Solving $\int_0^{\infty}\!\sqrt{x}\,J_1(a\sqrt{x})\cos(\omega x)\,dx$ and $\int_0^{\infty}\!\sqrt{x}\,J_1(a\sqrt{x})\sin(\omega x)\,dx$

Question

I should solve the following integrals:

$$\int_0^{\infty}\!\sqrt{x}\,J_1(a\sqrt{x})\cos(\omega x)\,dx$$

and

$$\int_0^{\infty}\!\sqrt{x}\,J_1(a\sqrt{x})\sin(\omega x)\,dx$$

with $a, \omega >0$.

I cannot find them in Gradshteyn & Ryzhik.

Any suggestions?

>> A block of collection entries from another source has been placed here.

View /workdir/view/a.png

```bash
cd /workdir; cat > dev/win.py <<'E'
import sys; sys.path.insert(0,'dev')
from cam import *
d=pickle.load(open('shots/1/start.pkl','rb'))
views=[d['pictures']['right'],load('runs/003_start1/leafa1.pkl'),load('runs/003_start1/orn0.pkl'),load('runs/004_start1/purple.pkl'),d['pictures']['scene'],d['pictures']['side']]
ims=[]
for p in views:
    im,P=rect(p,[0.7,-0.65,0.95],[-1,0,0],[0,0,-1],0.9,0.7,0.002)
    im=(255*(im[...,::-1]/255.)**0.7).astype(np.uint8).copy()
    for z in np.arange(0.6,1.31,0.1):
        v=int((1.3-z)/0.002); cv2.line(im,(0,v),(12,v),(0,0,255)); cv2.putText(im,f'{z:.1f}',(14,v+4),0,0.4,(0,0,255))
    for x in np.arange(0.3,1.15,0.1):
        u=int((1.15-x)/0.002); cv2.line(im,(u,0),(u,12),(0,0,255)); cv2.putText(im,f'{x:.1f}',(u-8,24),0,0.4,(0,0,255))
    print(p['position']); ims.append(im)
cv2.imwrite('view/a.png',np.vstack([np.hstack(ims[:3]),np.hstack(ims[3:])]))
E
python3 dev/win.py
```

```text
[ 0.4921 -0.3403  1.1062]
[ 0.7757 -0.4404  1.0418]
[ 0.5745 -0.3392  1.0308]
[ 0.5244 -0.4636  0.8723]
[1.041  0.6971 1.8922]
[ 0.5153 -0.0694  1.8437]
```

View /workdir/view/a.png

Thanks

Answer 1

Even the special case $a=1,\omega=0$ $$ \int _{0}^{s}\!\sqrt {x}\;{{\rm J}_1\left(\sqrt {x}\right)}{dx}=-2\,s\; {{\rm J}_0\left(\sqrt {s}\right)}+4\, {{\rm J}_1\left(\sqrt {s}\right)}\sqrt {s} $$ has limsup $+\infty$ and liminf $-\infty$ as $s \to \infty$.

So why do you think the case $\omega>0$ converges?